Significantly, the Baden-Baden meeting did not produce an explicit demand for more extensive powers for the European Parliament. Instead, in what looked like a German concession to French doubts about giving the legislature too much authority, Mr Kohl and Mr Chirac referred only to the need to "bind the European Parliament and national parliaments more than hitherto into the process of European integration".
Nevertheless, the two leaders reaffirmed their belief in extending the use of qualified majority voting in EU decision-making, a point on which they have little common ground with John Major's Government.
They also called for a common policy on asylum and immigration, an idea that does not appeal to Britain and may prove difficult to implement in the light of French concerns about the Schengen agreement on abolishing internal EU frontiers.
Far from using the summit to discuss whether 1999 remains a realistic date for launching monetary union, EU leaders intend to settle the irksome question of the single currency's name once and for all.
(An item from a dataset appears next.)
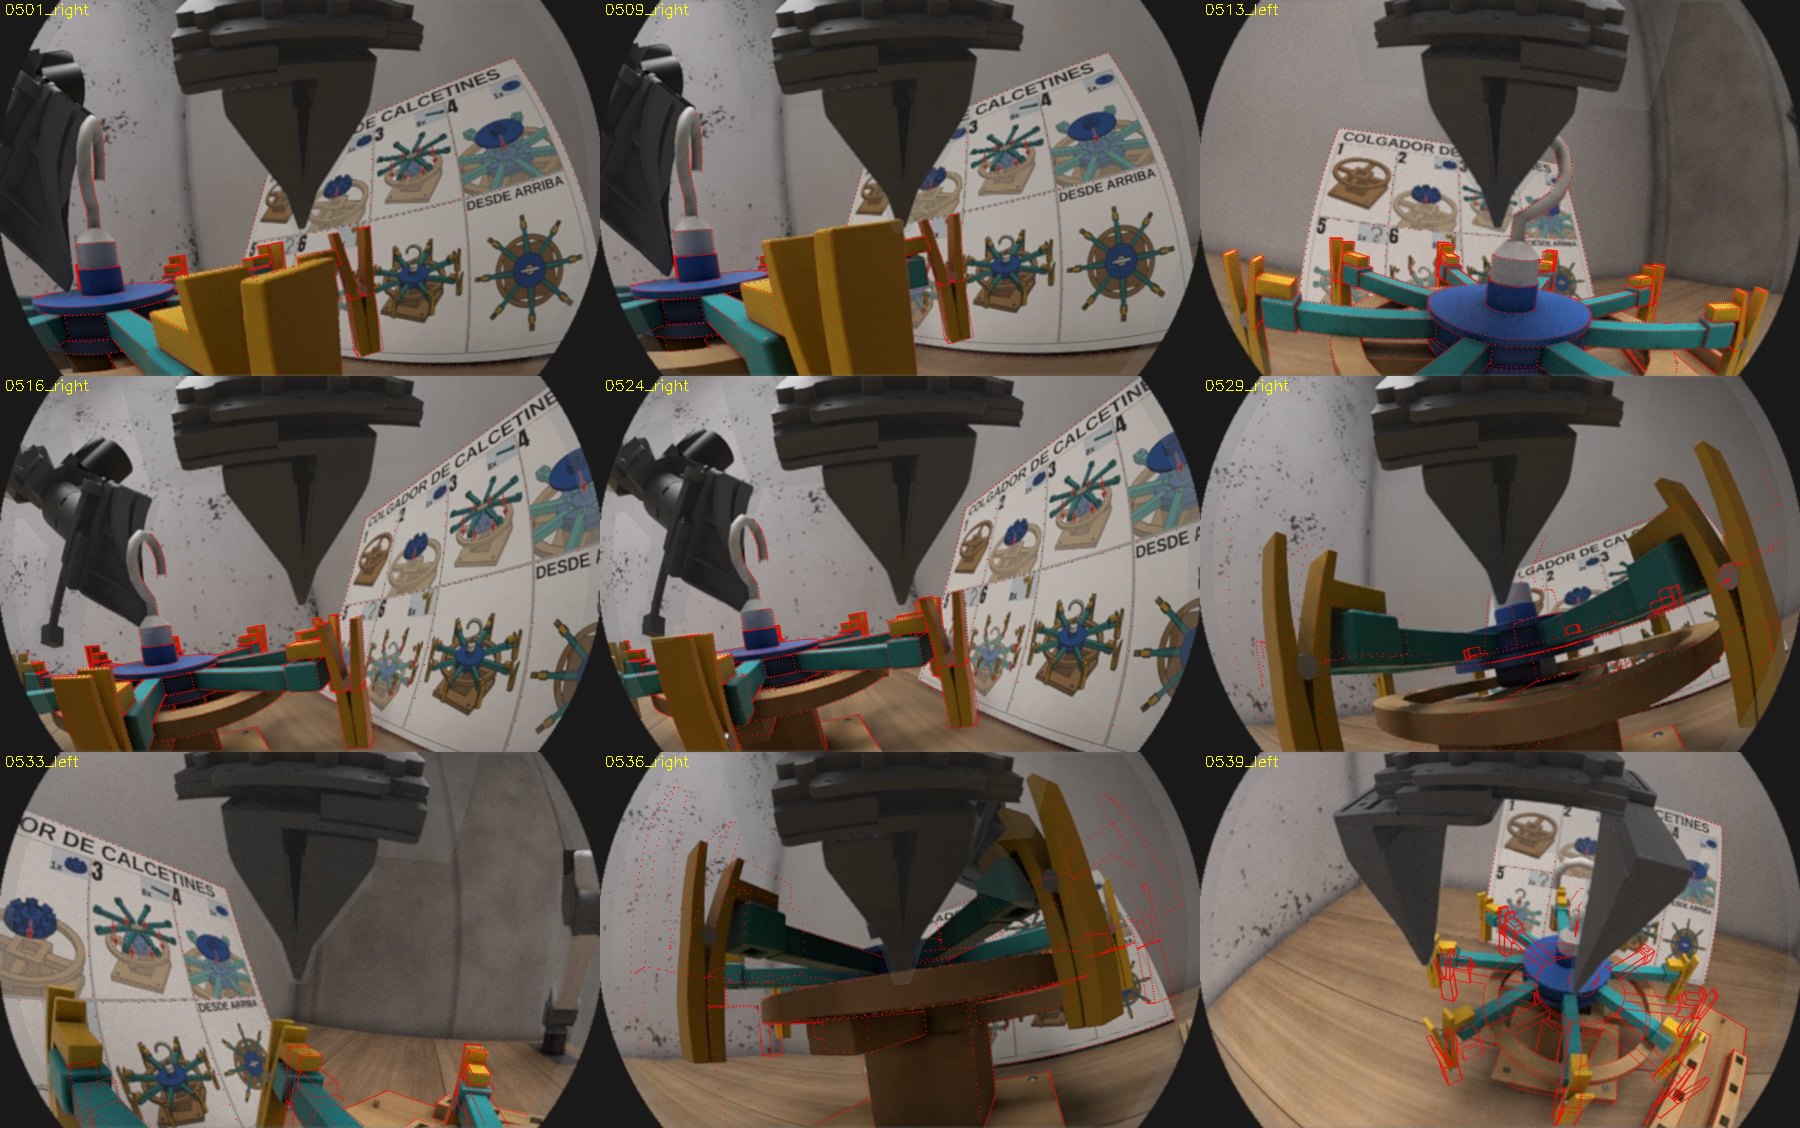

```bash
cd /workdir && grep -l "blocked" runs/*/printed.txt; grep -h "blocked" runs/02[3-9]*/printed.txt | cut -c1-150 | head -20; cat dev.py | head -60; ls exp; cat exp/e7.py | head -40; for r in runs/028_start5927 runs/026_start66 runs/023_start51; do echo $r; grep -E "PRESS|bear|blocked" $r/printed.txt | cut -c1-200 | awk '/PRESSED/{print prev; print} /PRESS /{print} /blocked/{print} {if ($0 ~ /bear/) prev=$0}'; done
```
The outcome could reveal a great deal about the relative weight of Germany, France, and the European Commission in the monetary union debate.
France and the Commission have tended to favour the ecu, the name attached to the EU's present notional currency. However, Mr Kohl's government fears that the ecu will prove unsellable to Germans, already sceptical of monetary union, because the existing ecu has weakened against theGerman mark over the years.
Germany would prefer the currency to carry the prefix "Euro"; Eurofrancs in France, Euroschillings in Austria, and so on. But some Commission officials say the name is ugly,and unlikely to win the popular approval needed for monetary union to work.
Several other suggested names - ducat, crown, florin and franken - are considered dark-horse candidates. But Spain's Prime Minister, Felipe Gonzalez, said his countrymen would never accept a currency whose name sounded like Franco, the late dictator.
A failure at the summit to solve the matter would cast yet more doubt over the project starting on time. EU leaders also need to fix a date - the end of 1997 or early 1998 - for announcing which countries have qualified for the single currency.